- cross-posted to:
- science@lemmy.ml
- astronomy@mander.xyz
- cross-posted to:
- science@lemmy.ml
- astronomy@mander.xyz
If they’d been more careful, they wouldn’t have lost it in the first place.
They keep saying gas, is this like hydrogen? If I put a spark to one of these would the whole thing catch fire?
They are also saying 10 million degrees, is that a typo? How does that compare to the temperature of most stars?
yeah it’s mostly hydrogen but it wont burn cuz there’s no oxygen in space lol. the 10 million degrees isn’t a typo - it’s actually a super-hot plasma at that point, not really a gas anymore. our sun’s core is around 15 million degrees for comparision.
To your first question:
Yes, it is hydrogen, or at least, that is what they measured, the hydrogen component, and hydrogen is… something like 97% or 98% of the normal mass (ordinary matter) in the universe.
No, a spark would not light a cloud of hydrogen, in space, on fire.
That is because hydrogen requires oxygen to combust.
Space is not our atmosphere, and there is very, very little ambient oxygen in space.
…
Second question:
So that given temp of ~10 million degrees… is in Kelvin. It is not an error.
Our Sun varies from about 15 million K in its inner core, to about 5.5k K on its surface.
The entire way they are measuring this giant cloud tendril is very much reliant on X-Ray band emissions.
If a cloud of Hydrogen is approximately 10 million Kelvin, it will be a highly energetic plasma, with electrons and protons smashing into each other and emitting x-rays.
So… its more like a plasma cloud than a gas cloud.
…
Now this part is where we start to exceed my grasp on astrophysics, but uh…
I think, basically, what is going on here is that… these filaments of super hot hydrogen plasma, which connect galaxies, but have no stars in them…

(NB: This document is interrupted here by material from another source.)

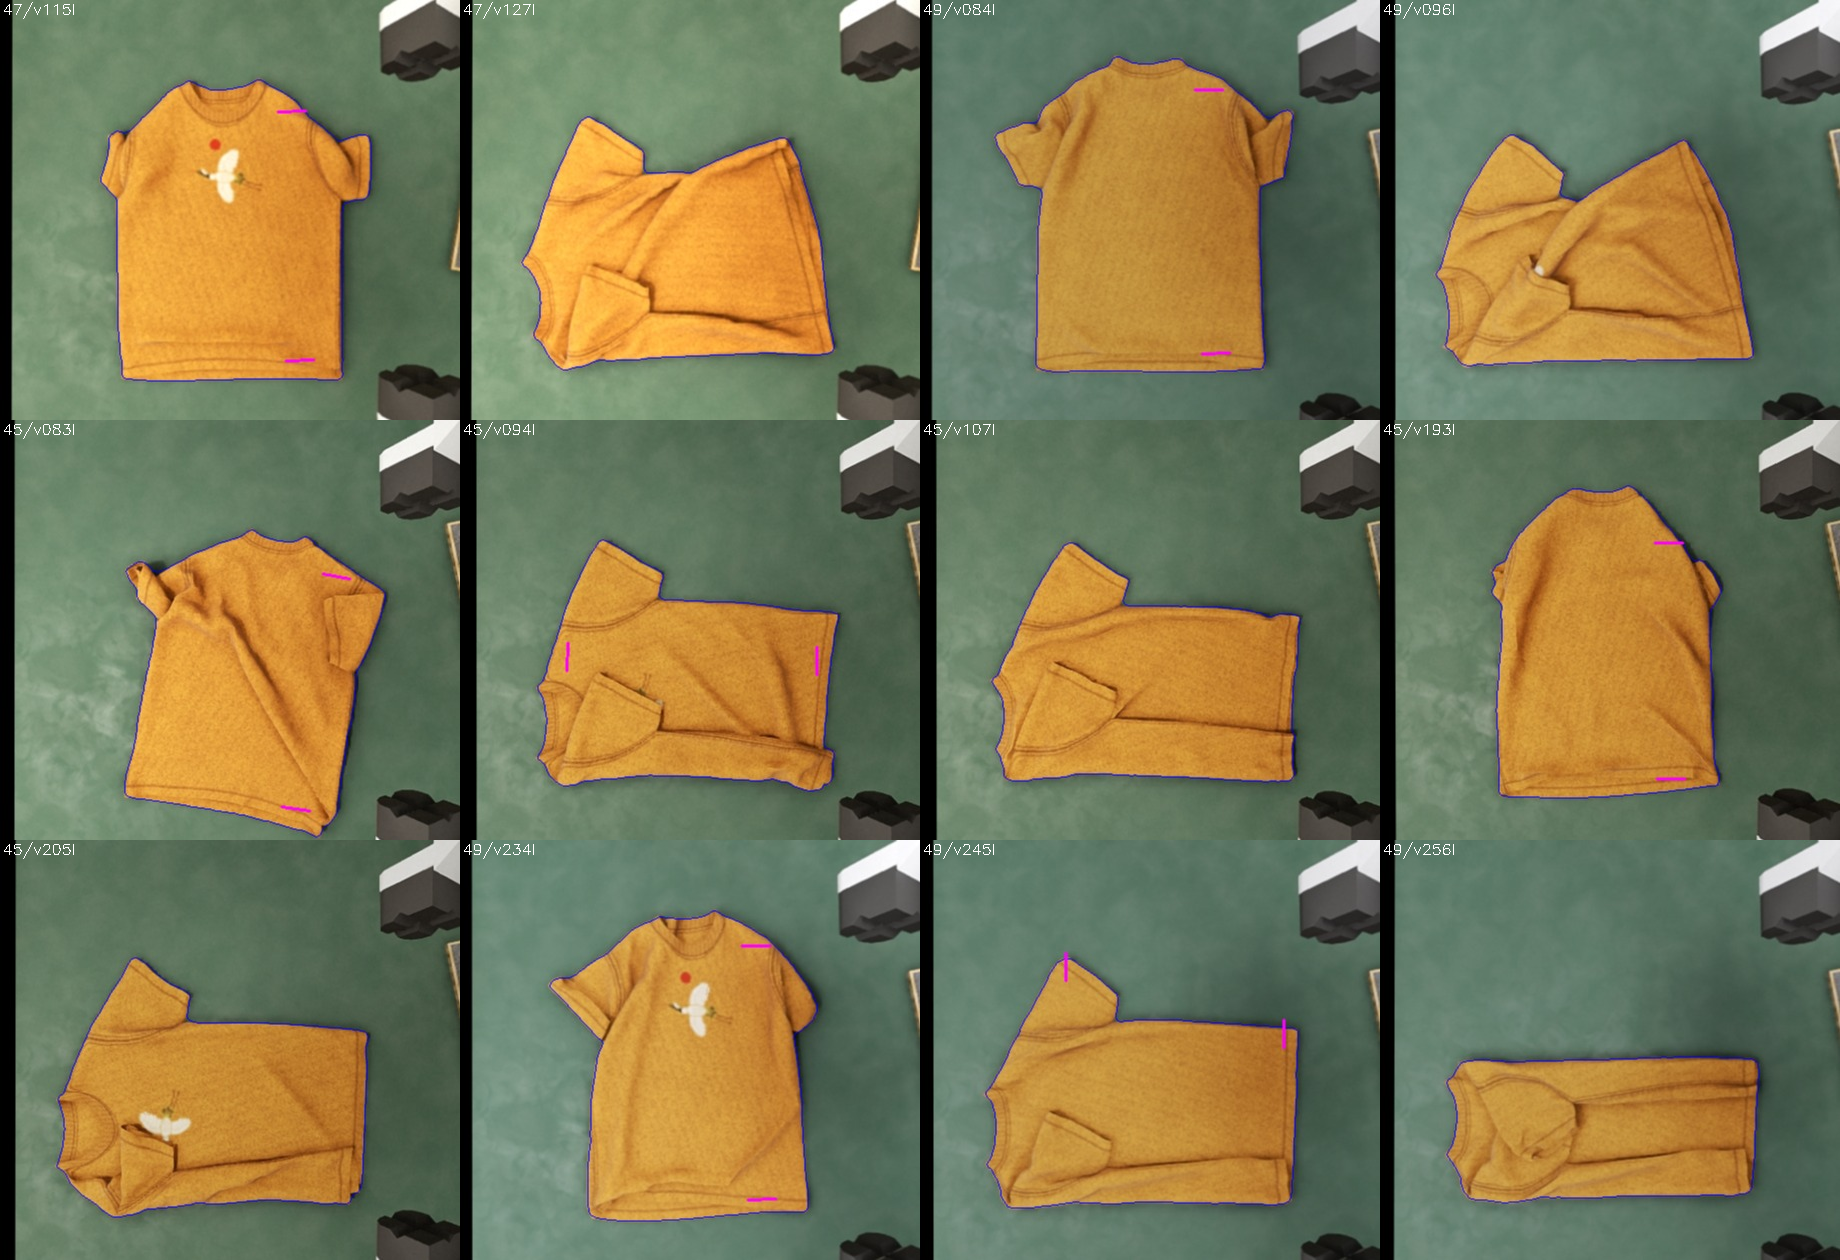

This is left over super high energy hydrogen plasma from the earlier universe, that did not manage to become dense enough to form stars and galaxies… and basically got accelerated by star formation and eventually galaxies rotating… but didn’t get included in said stars and galaxies, sort of got thrown out, and then just got stretched out further and further as the universe aged, and galaxies spread apart from each other.
So it is both very non dense, and also very high energy.
…
If you’ve ever played some kind of spaceflight type video game, and gone into a ‘gas’ cloud, except this one is making all your radiation alarms go crazy, eats through your hull, nullifies your shield, etc?
Yeah, that’s maybe a more relatable way of grasping what this stuff is?
More realistically, it would likely be so sparse, so non dense, you wouldn’t be able to even visually see it…
Though, the constant bursts of X Rays may basically be temporarily blinding you or appearing as extremely bright dots and specs in a human’s optical perception, sort of like how a digital camera freaks out when something is so visually bright it breaks its output.
And that would be as you are approaching it. If you were significantly in the plasma cloud… you would probably just melt/disintegrate if you were close enough to it, or inside it, for too long… it is 10 million degrees K, after all.
I hope my socks are in there. And the pencil box I had when I was in 5th grade.